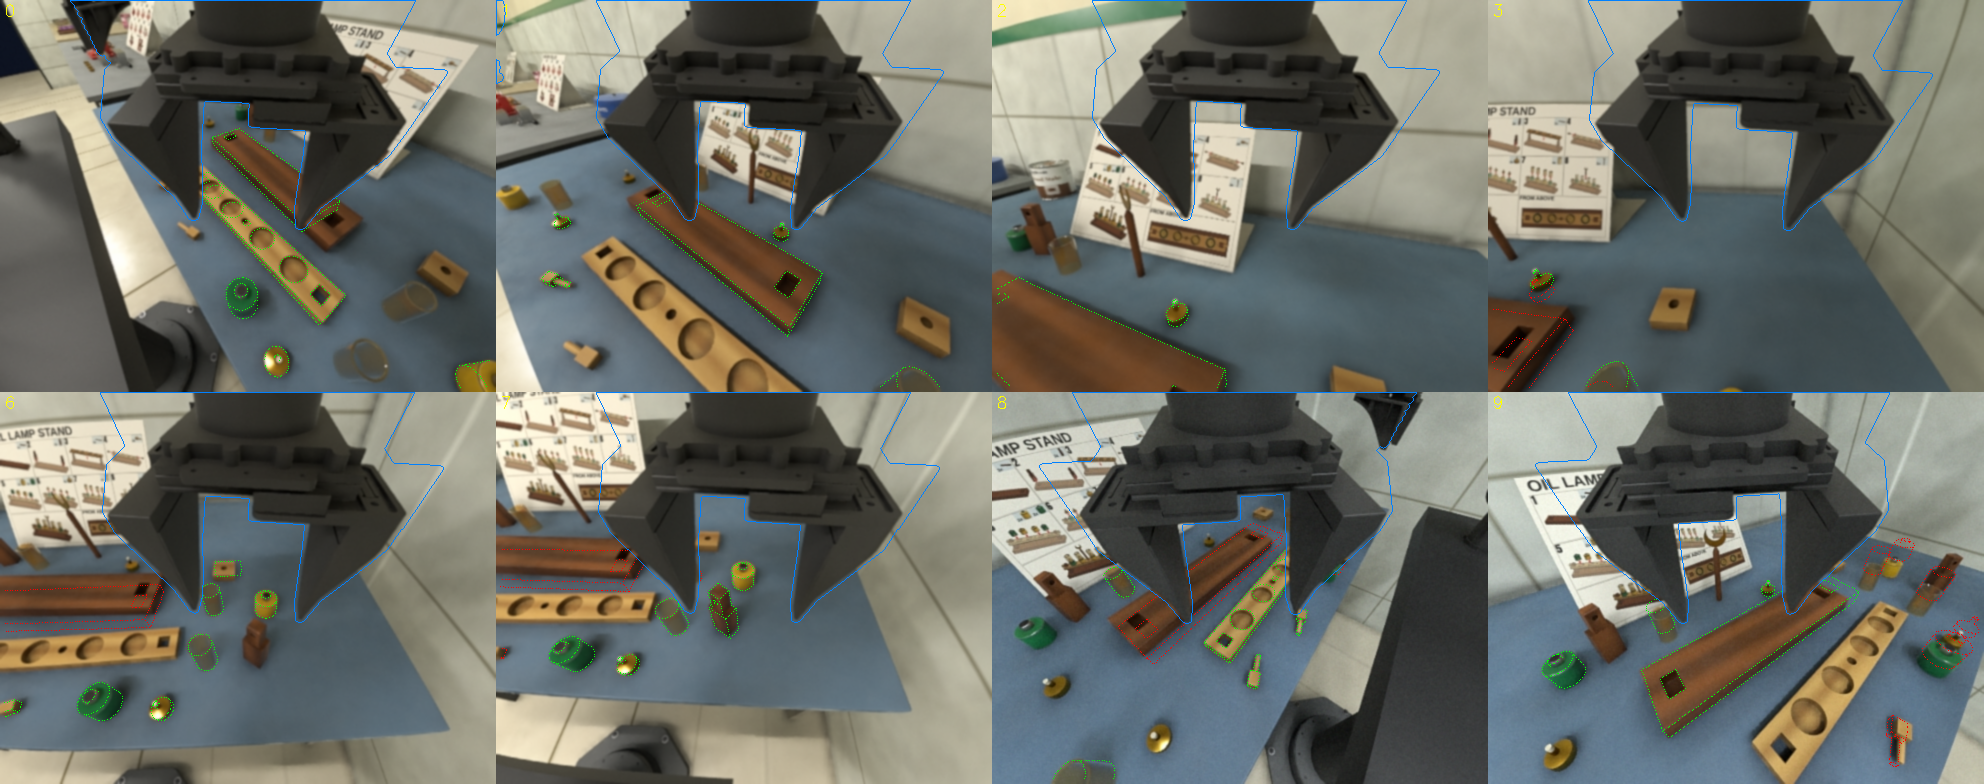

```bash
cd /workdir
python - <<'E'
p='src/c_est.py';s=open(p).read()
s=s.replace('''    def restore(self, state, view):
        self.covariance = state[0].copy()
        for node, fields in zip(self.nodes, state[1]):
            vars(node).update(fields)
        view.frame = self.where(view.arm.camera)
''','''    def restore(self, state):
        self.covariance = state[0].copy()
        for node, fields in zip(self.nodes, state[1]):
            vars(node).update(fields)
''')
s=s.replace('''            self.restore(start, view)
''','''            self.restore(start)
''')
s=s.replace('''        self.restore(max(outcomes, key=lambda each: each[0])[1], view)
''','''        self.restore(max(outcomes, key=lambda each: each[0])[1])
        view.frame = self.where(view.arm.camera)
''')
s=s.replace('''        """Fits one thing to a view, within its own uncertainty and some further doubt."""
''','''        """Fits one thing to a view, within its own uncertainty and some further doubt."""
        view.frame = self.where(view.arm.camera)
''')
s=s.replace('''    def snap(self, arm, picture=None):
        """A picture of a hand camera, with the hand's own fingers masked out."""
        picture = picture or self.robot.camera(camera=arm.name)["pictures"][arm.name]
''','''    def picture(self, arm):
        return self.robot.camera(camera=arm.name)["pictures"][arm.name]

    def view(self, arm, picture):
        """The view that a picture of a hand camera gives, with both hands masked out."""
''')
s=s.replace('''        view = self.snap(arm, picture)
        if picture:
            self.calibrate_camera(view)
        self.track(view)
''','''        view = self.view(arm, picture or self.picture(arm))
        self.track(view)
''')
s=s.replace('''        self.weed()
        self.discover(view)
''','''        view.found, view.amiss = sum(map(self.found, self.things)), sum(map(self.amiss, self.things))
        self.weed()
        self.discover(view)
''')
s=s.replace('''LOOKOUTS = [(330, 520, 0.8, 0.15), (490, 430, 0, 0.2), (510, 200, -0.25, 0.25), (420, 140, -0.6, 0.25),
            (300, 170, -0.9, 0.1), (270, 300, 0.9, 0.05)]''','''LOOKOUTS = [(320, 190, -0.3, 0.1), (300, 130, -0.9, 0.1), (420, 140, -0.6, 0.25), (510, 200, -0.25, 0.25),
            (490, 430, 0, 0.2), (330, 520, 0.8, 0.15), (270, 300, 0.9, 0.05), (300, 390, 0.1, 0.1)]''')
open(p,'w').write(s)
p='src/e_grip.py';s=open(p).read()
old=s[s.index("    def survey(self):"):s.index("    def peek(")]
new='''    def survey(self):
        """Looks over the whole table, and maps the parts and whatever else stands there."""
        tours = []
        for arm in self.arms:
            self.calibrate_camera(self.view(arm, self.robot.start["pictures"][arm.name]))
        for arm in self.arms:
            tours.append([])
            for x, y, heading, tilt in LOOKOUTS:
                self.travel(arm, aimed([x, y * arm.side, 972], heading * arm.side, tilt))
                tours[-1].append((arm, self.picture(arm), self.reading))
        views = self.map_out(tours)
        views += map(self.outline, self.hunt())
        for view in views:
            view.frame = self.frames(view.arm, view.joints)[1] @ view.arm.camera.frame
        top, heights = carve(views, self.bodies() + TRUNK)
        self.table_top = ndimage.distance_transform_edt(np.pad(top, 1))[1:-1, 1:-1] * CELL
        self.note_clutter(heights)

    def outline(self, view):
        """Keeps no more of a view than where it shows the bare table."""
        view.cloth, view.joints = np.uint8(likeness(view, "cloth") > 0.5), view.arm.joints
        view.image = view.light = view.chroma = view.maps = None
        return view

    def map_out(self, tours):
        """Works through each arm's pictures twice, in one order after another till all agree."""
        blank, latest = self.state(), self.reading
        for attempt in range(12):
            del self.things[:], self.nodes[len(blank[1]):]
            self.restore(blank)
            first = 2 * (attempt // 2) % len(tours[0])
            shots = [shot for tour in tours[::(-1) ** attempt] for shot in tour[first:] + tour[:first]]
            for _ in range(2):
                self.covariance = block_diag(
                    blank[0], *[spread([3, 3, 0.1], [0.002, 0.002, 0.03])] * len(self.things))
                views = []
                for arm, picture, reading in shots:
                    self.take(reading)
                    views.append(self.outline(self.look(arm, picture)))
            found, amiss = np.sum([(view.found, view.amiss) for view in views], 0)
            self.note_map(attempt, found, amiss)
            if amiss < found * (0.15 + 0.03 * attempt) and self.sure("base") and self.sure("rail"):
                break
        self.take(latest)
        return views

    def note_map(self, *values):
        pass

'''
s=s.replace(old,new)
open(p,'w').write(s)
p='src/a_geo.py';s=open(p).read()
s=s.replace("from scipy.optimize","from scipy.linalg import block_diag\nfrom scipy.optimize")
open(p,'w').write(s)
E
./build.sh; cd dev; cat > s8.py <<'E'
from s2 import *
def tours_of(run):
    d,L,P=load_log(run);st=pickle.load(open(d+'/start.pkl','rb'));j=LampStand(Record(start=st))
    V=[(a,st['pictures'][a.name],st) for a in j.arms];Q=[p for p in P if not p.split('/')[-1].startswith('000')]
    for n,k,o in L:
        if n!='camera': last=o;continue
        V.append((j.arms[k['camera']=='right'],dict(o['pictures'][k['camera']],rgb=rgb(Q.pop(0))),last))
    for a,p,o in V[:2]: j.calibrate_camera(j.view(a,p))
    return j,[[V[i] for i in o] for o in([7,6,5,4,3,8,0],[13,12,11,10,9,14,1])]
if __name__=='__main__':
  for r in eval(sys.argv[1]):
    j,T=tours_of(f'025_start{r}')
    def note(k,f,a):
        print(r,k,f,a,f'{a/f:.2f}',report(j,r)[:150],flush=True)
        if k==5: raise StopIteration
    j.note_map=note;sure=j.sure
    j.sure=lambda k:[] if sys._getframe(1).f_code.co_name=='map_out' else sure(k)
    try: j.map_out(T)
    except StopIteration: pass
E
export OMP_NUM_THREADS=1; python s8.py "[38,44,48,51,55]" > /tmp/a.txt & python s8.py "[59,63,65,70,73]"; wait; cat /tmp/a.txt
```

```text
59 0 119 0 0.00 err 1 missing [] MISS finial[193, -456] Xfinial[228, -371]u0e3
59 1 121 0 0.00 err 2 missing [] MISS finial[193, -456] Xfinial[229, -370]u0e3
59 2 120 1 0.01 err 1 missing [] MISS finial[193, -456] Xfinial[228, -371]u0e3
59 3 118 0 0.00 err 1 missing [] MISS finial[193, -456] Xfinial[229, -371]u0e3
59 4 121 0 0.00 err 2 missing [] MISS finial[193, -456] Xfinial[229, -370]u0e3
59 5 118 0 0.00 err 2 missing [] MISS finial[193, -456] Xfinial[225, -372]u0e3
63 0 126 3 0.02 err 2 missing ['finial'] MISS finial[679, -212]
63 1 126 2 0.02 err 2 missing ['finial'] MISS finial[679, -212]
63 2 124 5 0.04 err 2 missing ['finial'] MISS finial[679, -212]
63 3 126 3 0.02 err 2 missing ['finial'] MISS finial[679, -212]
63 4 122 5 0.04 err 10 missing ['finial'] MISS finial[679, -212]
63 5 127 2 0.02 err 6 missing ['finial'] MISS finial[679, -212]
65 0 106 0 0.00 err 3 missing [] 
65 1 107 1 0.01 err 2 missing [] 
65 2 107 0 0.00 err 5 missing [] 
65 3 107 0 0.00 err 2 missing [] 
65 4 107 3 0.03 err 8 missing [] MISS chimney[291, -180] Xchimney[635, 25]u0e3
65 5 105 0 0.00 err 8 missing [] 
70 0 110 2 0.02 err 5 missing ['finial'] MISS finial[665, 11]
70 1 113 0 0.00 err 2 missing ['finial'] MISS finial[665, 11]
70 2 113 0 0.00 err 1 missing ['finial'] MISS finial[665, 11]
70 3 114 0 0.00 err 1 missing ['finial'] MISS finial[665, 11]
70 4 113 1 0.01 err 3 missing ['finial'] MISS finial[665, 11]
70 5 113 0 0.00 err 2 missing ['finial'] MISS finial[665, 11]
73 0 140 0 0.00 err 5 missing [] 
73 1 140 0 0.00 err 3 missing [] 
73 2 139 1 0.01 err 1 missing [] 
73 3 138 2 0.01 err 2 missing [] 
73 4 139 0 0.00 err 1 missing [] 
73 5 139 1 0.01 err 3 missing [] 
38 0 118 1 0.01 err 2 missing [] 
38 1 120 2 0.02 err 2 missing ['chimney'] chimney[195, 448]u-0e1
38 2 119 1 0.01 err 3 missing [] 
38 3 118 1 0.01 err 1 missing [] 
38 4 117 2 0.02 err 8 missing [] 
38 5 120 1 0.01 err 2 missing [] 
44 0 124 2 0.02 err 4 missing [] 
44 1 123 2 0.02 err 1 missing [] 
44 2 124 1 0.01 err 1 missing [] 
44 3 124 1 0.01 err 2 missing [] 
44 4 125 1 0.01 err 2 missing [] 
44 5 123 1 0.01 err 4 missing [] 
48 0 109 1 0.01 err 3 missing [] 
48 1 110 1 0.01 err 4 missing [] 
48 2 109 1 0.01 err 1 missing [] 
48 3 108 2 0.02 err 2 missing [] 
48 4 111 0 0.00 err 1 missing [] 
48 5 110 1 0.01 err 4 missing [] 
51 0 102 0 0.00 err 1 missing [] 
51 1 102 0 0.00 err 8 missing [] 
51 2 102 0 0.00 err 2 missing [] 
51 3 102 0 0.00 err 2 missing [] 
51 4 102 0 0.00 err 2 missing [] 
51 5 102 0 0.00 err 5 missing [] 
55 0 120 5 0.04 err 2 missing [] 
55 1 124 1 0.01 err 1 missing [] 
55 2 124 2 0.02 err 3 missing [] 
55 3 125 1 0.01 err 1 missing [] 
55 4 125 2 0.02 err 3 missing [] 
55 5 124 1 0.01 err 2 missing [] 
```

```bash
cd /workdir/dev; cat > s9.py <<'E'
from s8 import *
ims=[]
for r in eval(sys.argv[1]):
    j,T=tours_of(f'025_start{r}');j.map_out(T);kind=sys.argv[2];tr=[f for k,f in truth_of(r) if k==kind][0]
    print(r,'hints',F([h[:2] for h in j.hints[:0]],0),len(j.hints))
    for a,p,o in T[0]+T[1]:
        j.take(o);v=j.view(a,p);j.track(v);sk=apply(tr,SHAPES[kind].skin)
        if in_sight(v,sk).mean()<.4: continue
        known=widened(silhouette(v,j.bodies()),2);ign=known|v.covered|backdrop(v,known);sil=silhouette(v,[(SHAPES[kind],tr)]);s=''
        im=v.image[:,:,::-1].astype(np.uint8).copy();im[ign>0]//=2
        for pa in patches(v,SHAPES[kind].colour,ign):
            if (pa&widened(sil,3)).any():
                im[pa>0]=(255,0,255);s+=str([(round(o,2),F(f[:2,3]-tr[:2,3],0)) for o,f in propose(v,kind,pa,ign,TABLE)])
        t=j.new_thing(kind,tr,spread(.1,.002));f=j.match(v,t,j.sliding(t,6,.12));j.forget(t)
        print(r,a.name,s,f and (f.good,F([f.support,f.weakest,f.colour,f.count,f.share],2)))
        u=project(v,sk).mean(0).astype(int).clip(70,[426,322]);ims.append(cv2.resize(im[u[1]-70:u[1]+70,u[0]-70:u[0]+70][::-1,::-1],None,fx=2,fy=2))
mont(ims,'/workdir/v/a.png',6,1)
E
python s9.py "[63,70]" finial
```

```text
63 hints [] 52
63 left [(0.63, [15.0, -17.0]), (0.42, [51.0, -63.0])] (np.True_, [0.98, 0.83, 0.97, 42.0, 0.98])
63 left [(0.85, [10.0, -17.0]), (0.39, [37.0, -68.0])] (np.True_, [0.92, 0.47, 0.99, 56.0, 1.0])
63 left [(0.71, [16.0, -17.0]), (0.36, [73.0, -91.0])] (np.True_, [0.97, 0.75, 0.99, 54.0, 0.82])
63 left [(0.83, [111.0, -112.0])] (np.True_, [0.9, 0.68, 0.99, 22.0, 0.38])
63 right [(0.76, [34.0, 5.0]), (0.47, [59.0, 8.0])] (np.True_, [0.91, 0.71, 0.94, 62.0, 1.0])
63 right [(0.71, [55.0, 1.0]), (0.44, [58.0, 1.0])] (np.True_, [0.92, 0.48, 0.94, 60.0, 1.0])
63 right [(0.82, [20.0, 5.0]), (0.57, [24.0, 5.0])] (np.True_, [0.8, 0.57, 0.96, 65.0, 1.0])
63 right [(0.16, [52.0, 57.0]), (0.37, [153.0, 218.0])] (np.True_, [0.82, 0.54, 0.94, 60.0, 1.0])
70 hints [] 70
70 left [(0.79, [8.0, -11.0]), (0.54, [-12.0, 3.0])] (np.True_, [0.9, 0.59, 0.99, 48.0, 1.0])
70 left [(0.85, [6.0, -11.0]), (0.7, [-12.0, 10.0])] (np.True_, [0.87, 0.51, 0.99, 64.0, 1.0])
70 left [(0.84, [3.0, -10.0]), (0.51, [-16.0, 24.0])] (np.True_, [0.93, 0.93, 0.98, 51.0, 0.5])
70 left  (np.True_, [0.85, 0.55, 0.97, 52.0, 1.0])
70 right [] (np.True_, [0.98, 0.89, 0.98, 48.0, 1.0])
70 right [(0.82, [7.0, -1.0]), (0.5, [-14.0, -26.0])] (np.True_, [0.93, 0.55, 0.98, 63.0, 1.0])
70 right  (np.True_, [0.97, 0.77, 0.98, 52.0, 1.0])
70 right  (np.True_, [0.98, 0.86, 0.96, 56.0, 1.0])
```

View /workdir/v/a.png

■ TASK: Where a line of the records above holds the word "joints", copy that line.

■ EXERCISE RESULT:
            view.frame = self.frames(view.arm, view.joints)[1] @ view.arm.camera.frame
        view.cloth, view.joints = np.uint8(likeness(view, "cloth") > 0.5), view.arm.joints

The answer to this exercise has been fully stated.